Speaking of all those years that have passed, in the last couple of months I have found many friends from the past on the internet, like my friends from ACST, in Tunis and from Rosemead in Littlehampton. It has been a wonderful source of happiness for me to find all those lost friends again. Thank goodness for the internet! (FB, Hyves, and Friends Reunited). Welcome to my weblog and I hope to be able to meet you all in the time to come!

Tomorrow I am back in the hospital to get an assesment on my humerus.
I refuse to go back into surgery before the end of the year, so I wonder what Jiya has to say.

12 December 2008

Surgery again

The Morbus de Quervain is being treated. This time I get to go to the hospital in Hilversum. I haven't been on here much lately because I simply haven't been able to work on the computer due to pain.

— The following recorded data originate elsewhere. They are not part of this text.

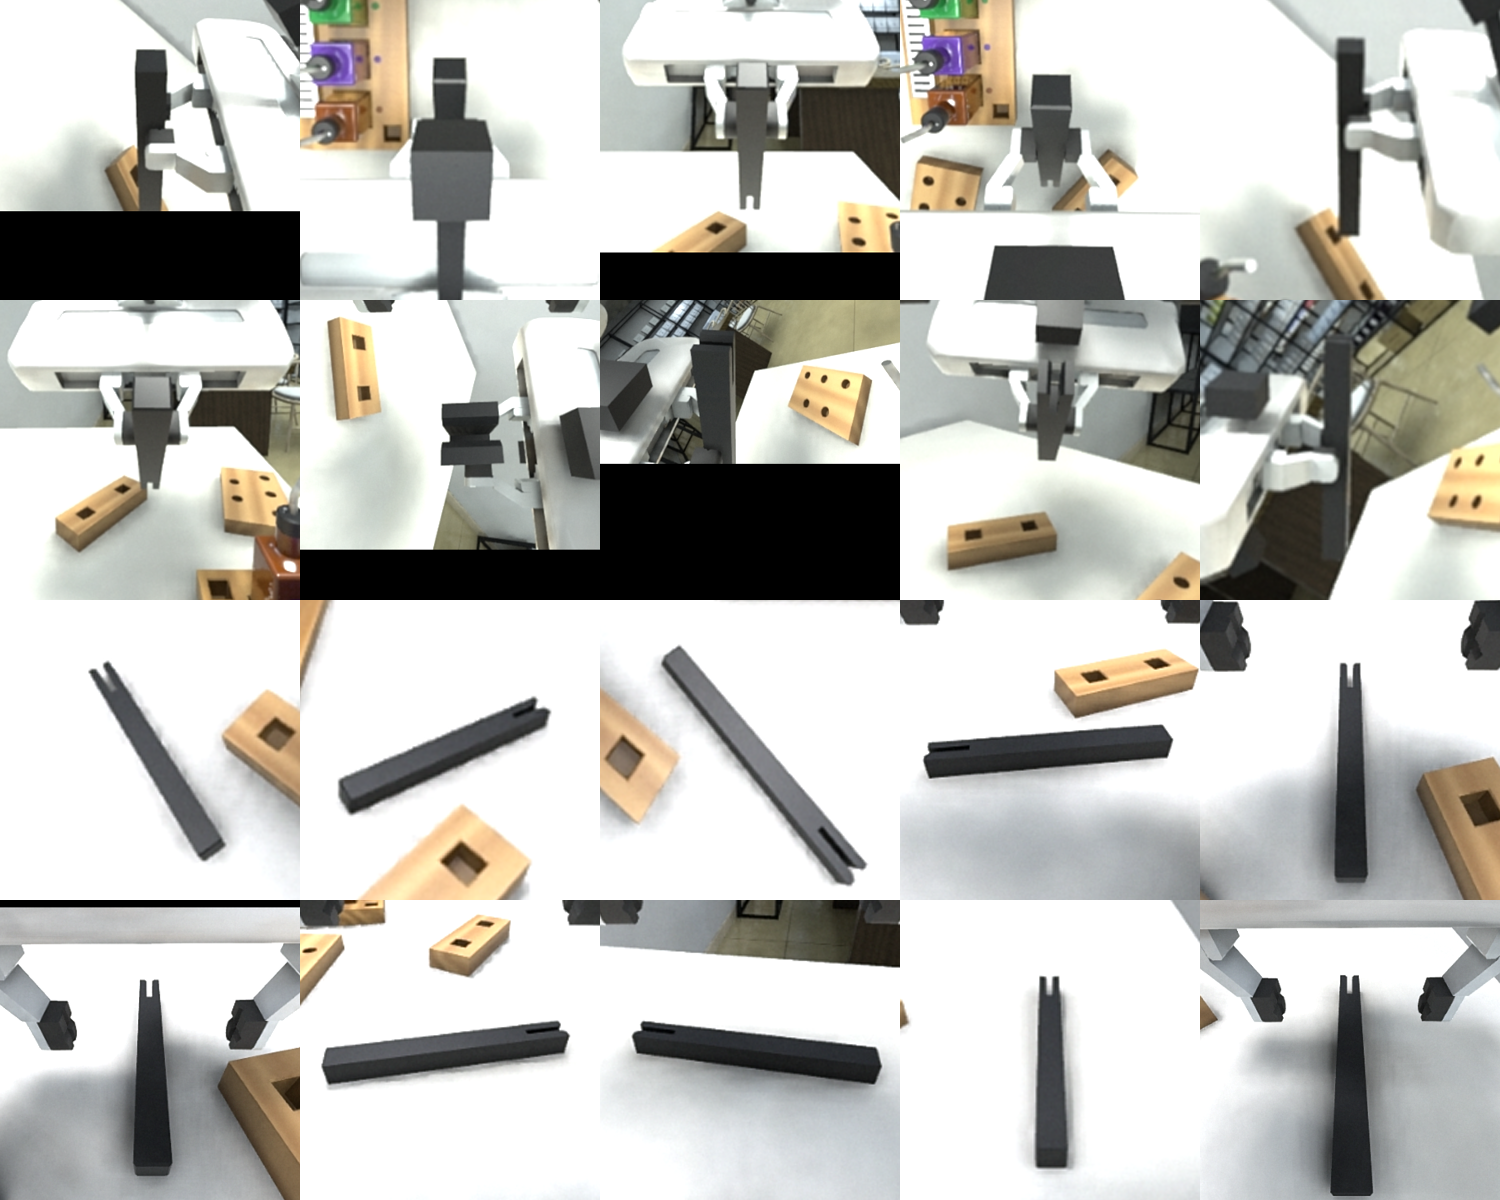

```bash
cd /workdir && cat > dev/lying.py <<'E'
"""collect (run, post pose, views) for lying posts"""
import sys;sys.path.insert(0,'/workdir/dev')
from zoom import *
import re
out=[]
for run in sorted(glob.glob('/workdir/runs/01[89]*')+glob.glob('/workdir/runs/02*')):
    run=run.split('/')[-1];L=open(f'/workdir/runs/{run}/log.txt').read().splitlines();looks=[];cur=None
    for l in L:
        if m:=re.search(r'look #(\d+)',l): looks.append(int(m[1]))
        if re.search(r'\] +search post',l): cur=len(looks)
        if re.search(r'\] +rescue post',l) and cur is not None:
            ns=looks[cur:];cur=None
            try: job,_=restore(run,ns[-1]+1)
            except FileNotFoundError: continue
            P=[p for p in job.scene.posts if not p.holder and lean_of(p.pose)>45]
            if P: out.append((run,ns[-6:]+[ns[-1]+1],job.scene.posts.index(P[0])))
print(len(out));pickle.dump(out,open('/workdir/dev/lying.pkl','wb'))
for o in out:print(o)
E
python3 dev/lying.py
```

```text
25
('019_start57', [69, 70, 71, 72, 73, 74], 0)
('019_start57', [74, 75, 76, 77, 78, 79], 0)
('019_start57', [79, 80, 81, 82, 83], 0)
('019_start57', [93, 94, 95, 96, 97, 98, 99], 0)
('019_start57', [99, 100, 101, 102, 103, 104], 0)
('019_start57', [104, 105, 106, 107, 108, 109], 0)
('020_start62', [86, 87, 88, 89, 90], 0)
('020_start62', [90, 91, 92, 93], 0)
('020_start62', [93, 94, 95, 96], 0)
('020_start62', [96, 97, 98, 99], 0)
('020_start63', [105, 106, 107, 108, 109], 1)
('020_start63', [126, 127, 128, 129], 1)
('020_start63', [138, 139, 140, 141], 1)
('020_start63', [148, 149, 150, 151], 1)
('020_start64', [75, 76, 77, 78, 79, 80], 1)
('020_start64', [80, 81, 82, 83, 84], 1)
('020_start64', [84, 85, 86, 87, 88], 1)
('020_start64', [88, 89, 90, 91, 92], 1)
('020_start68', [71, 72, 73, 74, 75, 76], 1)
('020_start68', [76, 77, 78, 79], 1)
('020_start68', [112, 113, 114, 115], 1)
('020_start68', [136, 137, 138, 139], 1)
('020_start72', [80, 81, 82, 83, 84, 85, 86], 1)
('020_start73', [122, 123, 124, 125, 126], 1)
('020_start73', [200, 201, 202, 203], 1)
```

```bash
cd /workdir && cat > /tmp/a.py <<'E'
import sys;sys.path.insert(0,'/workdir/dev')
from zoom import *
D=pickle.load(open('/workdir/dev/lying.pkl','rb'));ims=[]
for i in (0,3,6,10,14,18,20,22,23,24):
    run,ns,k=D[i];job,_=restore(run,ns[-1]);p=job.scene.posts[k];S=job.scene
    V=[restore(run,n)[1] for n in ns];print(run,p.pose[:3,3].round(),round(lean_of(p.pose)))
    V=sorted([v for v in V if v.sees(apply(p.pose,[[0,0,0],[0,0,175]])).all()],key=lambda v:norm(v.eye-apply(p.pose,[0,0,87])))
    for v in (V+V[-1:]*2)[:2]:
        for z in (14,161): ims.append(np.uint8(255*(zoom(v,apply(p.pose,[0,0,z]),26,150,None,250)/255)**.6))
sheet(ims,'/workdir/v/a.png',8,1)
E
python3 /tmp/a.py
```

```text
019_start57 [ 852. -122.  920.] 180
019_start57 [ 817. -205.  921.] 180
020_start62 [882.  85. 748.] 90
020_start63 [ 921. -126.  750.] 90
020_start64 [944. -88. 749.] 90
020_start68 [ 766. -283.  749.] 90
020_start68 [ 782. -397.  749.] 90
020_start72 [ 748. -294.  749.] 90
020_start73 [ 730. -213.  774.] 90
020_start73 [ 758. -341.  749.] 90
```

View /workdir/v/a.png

So here's a short note to inform you what I am doing.
The scare I had after the last treatment which had me going to the first aid department the day after my last treatment, was not a scare. I have to deal with the situation again that after telling people what is wrong and seeing the right doctors, now suddenly after 7 weeks they are rushing me to the specialist because, OMG....you might end up breaking your arm! Anyway, the tumor in the arm has caused the bone to become thin and brittle. That is precisely what I told them 7 weeks ago. I literally said that I was scared that my bone was going to break and explained why I thought so. They checked and told me everything was OK. Nobody said that I needed to go back to my specialist. I asked for the scans myself, and now suddenly they want to rush me in there and have made it is possible to see Dr. Jiya within 4 days (including the weekend). So, monday I will be going in to find out what needs to be done about the Humerus. For now...I will concentrate on today's surgery of the tendon of my thumb. I can deal with that, there is no cancer involved!